Geograph.id-Dampak Kapal batu bara sangatlah luas. Dari aktivitas pertambangannya saja sudah memberikan efek negatif terhadap lingkungan. Pertambangan terbuka, Bisa merusak komposisi lapisan tanah yang menutupi deposit. Saat nantinya aktivitas pertambangan telah berhenti, Yang tersisa hanyalah tanah padat yang sulit ditumbuhi tanaman.
Hal ini dikarenakan akar sulit menancap dan air pun tidak dapat meresap. Sirkulasi oksigen juga akan memburuk dalam kondisi demikian.Dengan tidak adanya tumbuhan, maka tidak ada lagi pengendalian erosi dan banjir. Zat karbon yang membahayakan pun tidak akan terserap, dan suhu akan terasa lebih panas. Tidak hanya itu, masyarakat di sekitar area pertambangan juga merasakan dampaknya.
Sekilas tentang batu bara
Batu bara adalah batuan sedimen yang terbentuk dari jasad renik yang hidup di zaman dahulu. Batu spesial ini dapat dibakar sehingga menghasilkan energi. Hingga saat ini, Bahan galian yang bisa menjadi sumber daya energi dalam jumlah besar. Pemanfaatannya bisa untuk kendaraan bermotor hingga listrik (PLTU Batubara).
Indonesia sendiri memiliki potensi batu bara yang sangat besar. Ada banyak area pertambangan batu bara di Pulau Kalimantan dan Pulau Sumatera. Beberapa daerah seperti Jawa Barat, Jawa Tengah, Sulawesi, dan Papua juga diketahui memiliki potensi batu bara meski belum begitu jelas nilai ekonominya.
Pemanfaatan batu bara di Indonesia pun masih tergolong tinggi. Bersama dengan solar (bahan bakar diesel), batu bara merupakan bahan bakar utama. Bahkan batu bara dinilai lebih ekonomis dibandingkan dengan solar. Perbandingannya pun cukup signifikan, jika solar bernilai Rp 0,74 per kilokalori, maka batu bara hanya Rp 0,09 per kilokalori. Maka, tidak mengherankan jika masih banyak industri yang menggunakan.
Mencemari air laut
Pengangkutan batu bara dengan metode kapal laut bukanlah metode yang paling aman. Bahkan sering kali cara ini menimbulkan permasalahan. Kapal laut yang digunakan sering kali memuat dalam jumlah besar, melebihi kapasitas yang mampu diangkutnya. Ini dilakukan untuk menghemat biaya transportasi batu bara. Akibatnya sudah bisa ditebak, batu bara tumpah ke laut dan air laut pun tercemar.
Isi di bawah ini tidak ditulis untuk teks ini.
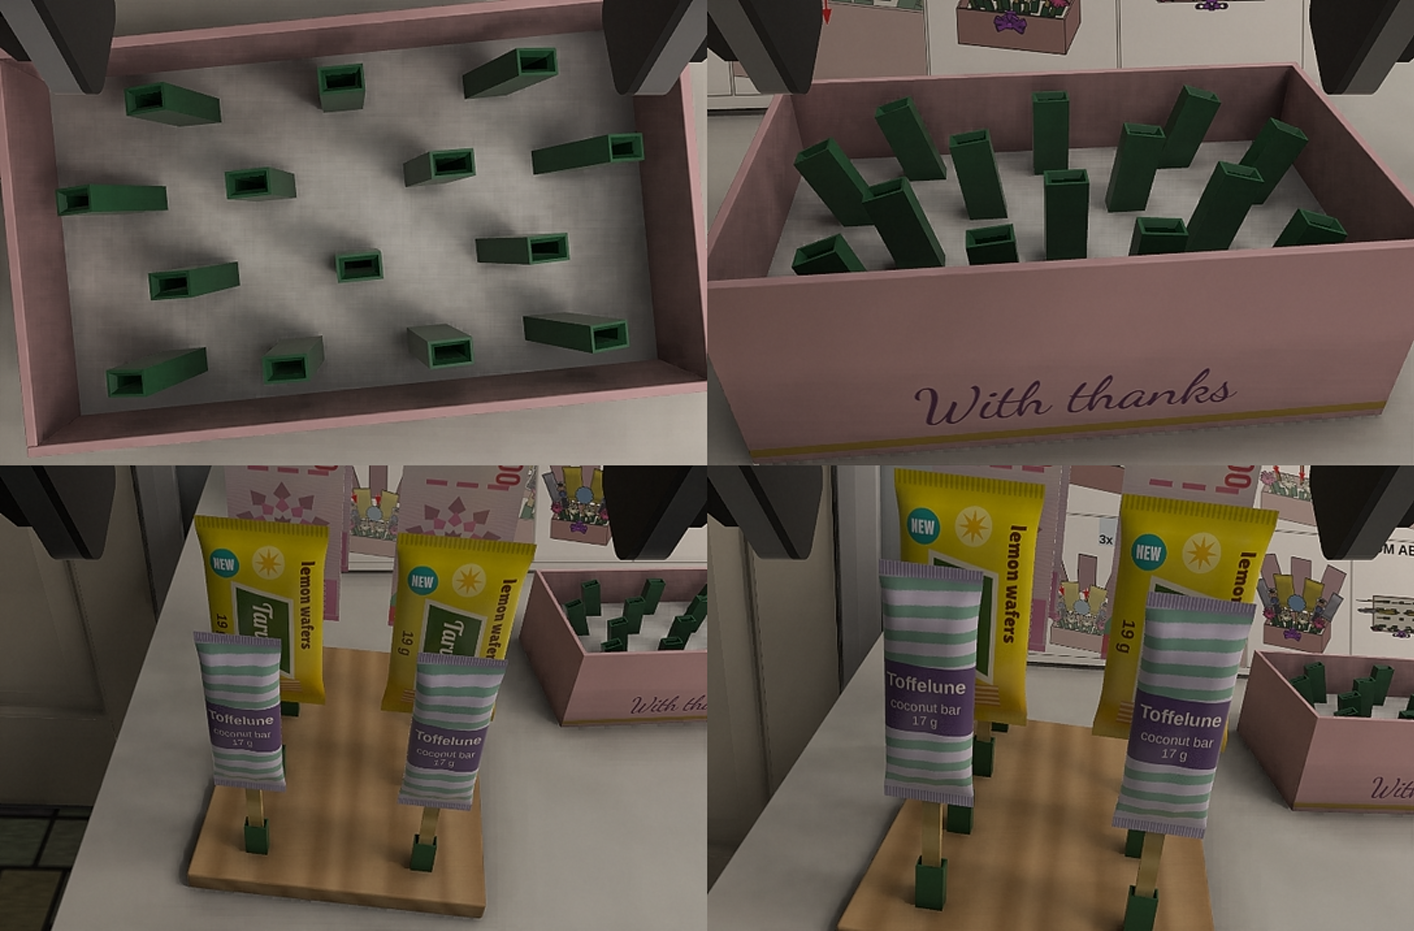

Batu bara yang bercampur dengan air laut akan sangat sulit terurai. Jika dilihat sekilas saja, air laut akan terlihat hitam jika terkena tumpahan dari kapal pengangkut. Hal ini jelas akan membahayakan, bukan hanya untuk biota laut, Tetapi juga bagi kapal lain yang melintas, karena tentu tingkat kepekatan air akan berubah.
Membahayakan kesehatan
Selain bisa merusak laut, ternyata batu bara juga bisa membahayakan orang-orang yang bersinggungan langsung dengannya. Dalam hal ini termasuk orang-orang yang mengangkut dan mengirim. Kesehatan mereka akan terancam karena menghirup debu dalam jangka waktu yang lama. Mereka akan berisiko tinggi terserang penyakit pneumokoniosis, Atau yang lebih sering dikenal dengan istilah paru-paru hitam. Disebut dengan paru-paru hitam, karena debu yang terakumulasi di dalam paru-paru bisa mengubah warnanya yang semula merah muda menjadi hitam. Paru-paru yang berubah warna menjadi hitam akan kesulitan untuk mendistribusikan oksigen di dalam tubuh. Akibatnya, penderita akan sering merasa sesak atau bahkan batuk berdarah.
Bukan hanya membahayakan bagi orang-orang di pertambangan, Masyarakat yang ada di sekitar area pertambangan pun juga rawan terdampak. Terlebih jika tempat tinggal mereka mengirim tongkang pengangkut di pelabuhan. Ini karena mengandung radioaktif uranium dan thorium. Keduanya sangat beracun dan berbahaya bagi kesehatan.